Okay, back to the overnight cable traffic at
Tomorrow: YIKES! 25 JUNE 1134 HOURS EST
Next Time: Oliver and "another Fine Mess"...
6 comments:
Ha ha hah! Dave doesn't know what "Marxism" means, but he knows it's a bad word.
-- Damian
Damian,
This is the part where I point out that this is from twelve years ago, and we ignore that because Dave most likely stands by what he wrote.
Matt
whooo! I just backed it and took it over $4K CAD. Time for Gerhard art and monsters! Weeeeee!
Oh, and that oh so broken link? Well, yeah, it is broken. . .but the waaaaaaaaayback machine has a "copy" of it.

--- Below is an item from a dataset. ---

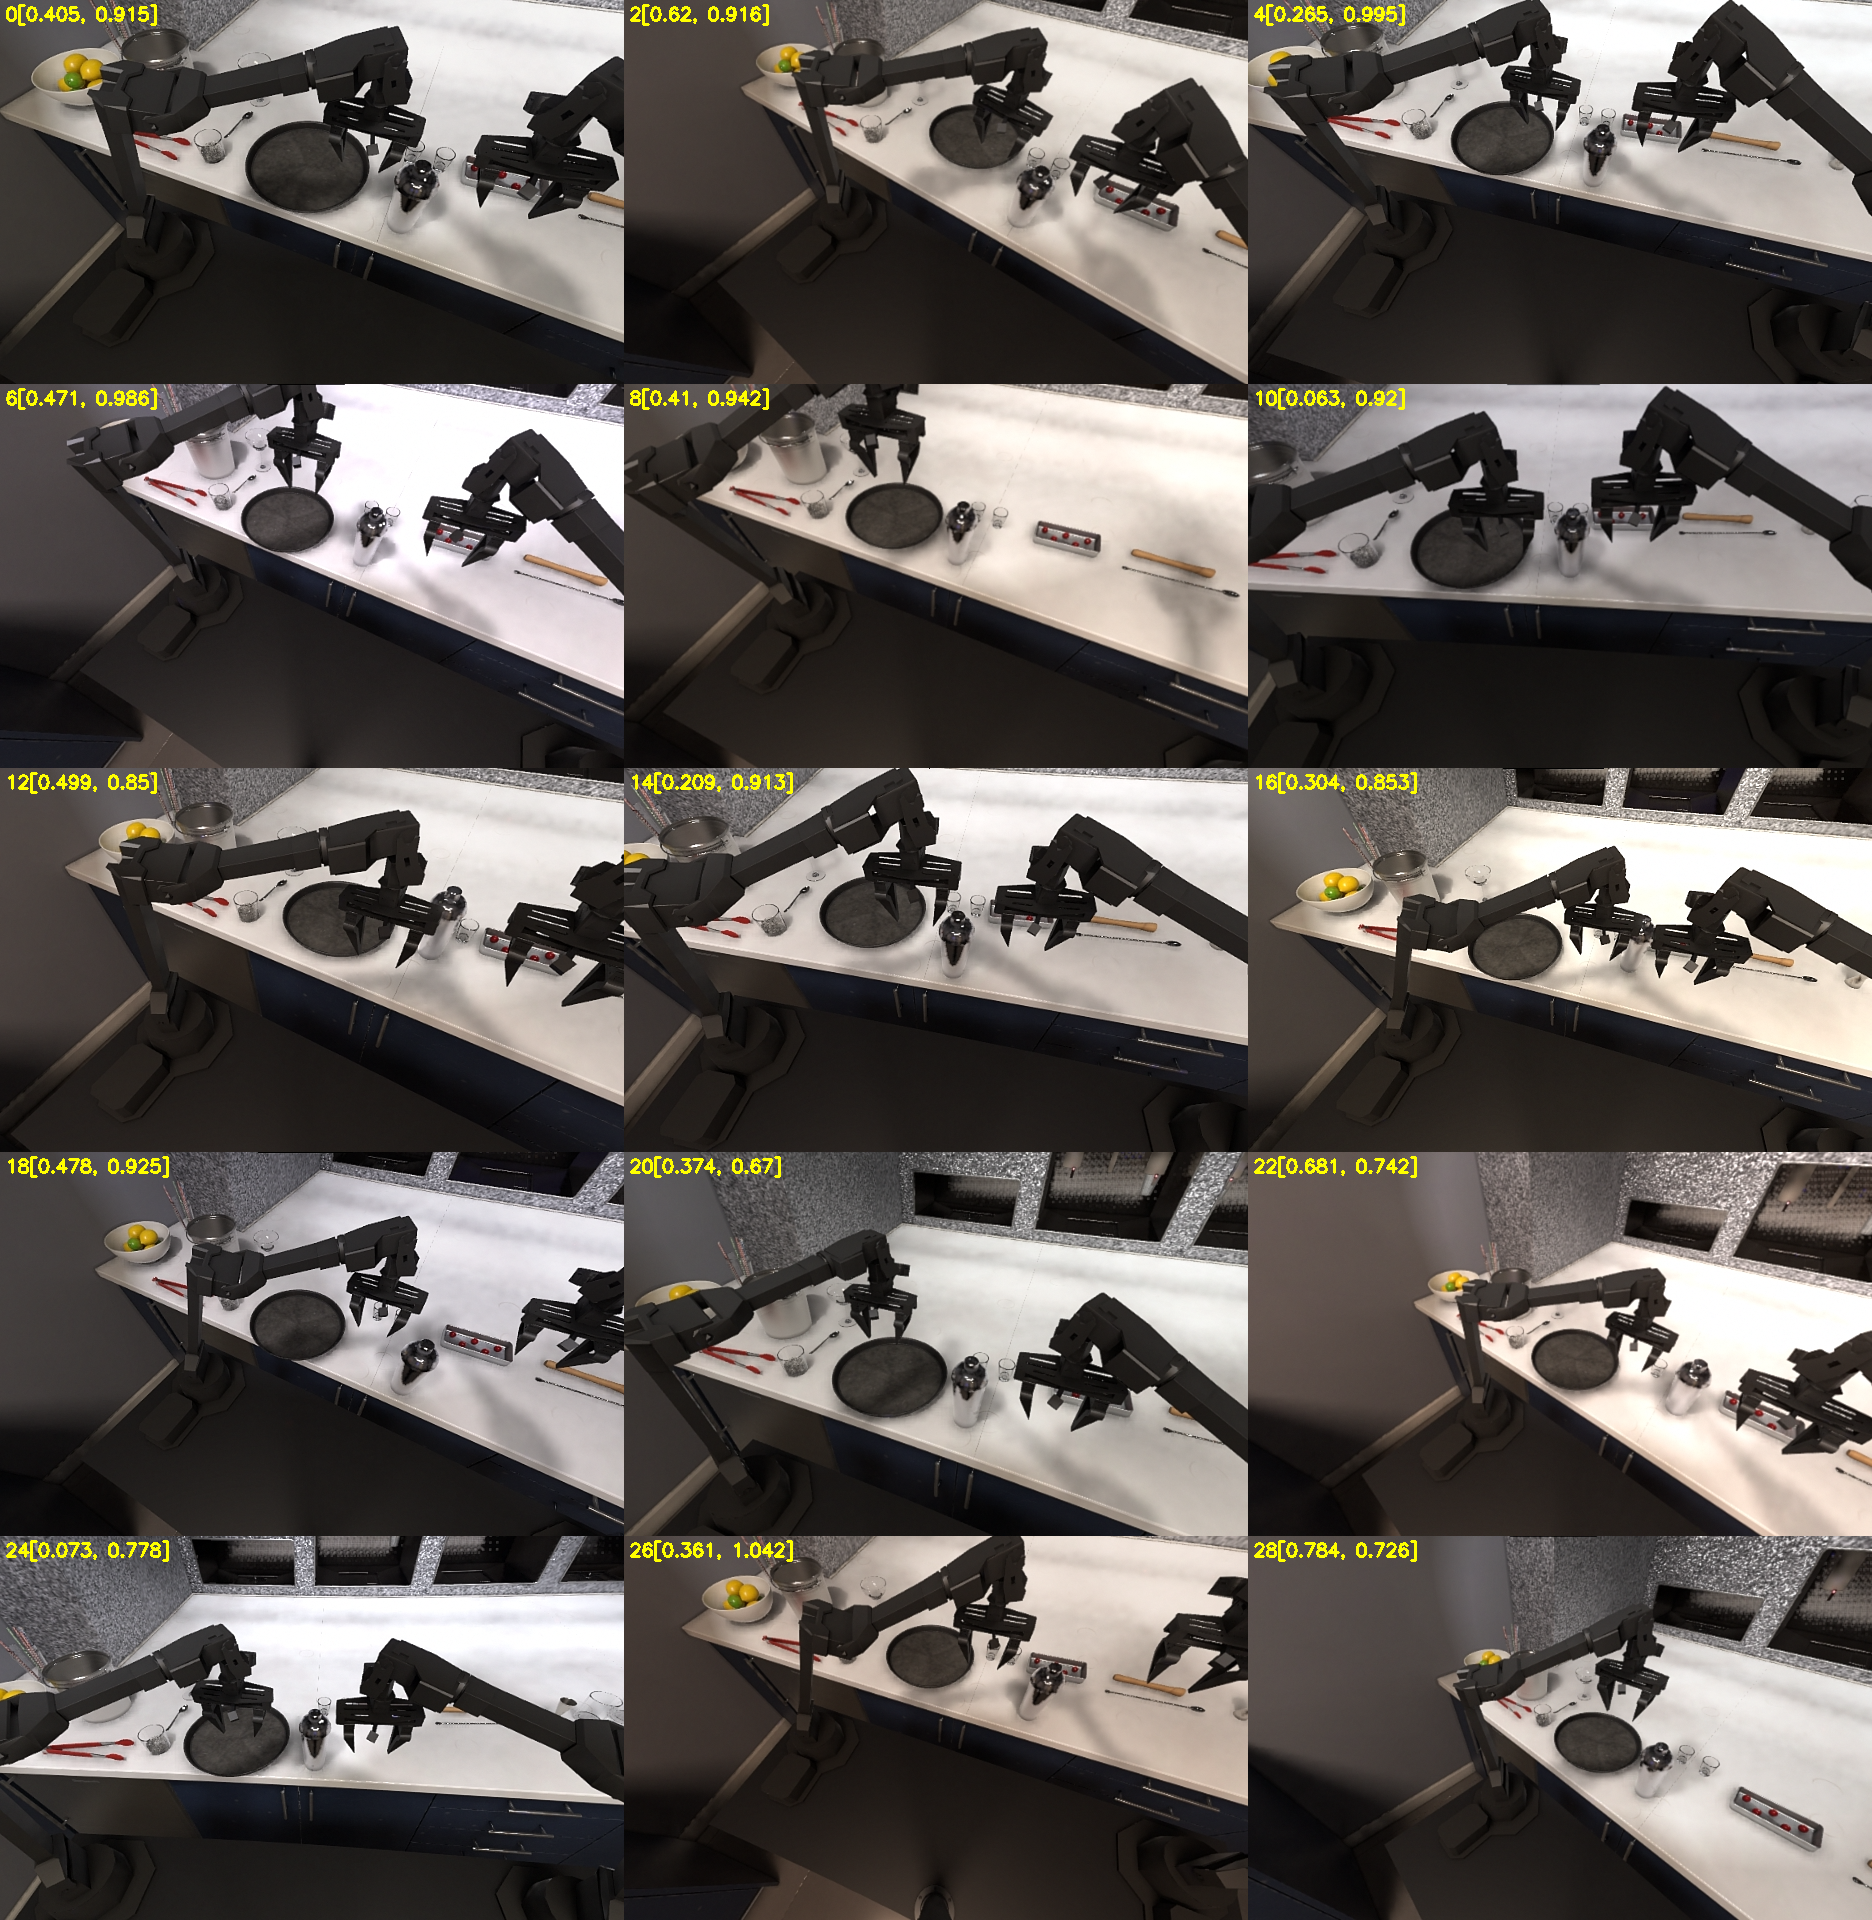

Just click here.
The link just has the pictures that were in the blog & mail entry. . .
Matt D.: I am not certain how necessary it is to point out in comments that this is from twelve years ago, as you already pointed that out in the post itself.
You demonstrate that it is necessary to correct Dave's factual errors when you say, "Dave most likely stands by what he wrote." He could hardly have picked a worse example of Marxism if he tried. Canada Post has had a very ... combative relationship with its workers, and is hardly the socialist workers' paradise that conservatives fear lurks under every bed. For at least the past 30 years, the union has accepted lower wages and fewer worker protections. One could make a much stronger argument that Canada Post's woes are the result of 1) the reduction in people's use of physical mail, and 2) Mismanagement of the corporation by those at the top.
As is usual with Dave, if the facts do not comport with his feelings ("Nobody defended me!"), the facts are wrong.
-- Damian
Hi Damian, Margaret, and Matt! Thanks Margaret and Matt for sharing this on the blog. Pretty neat!
P.S. Thanks to resident Yoda at Aardvark-Vanaheim, Eddie Khanna, as well for this post.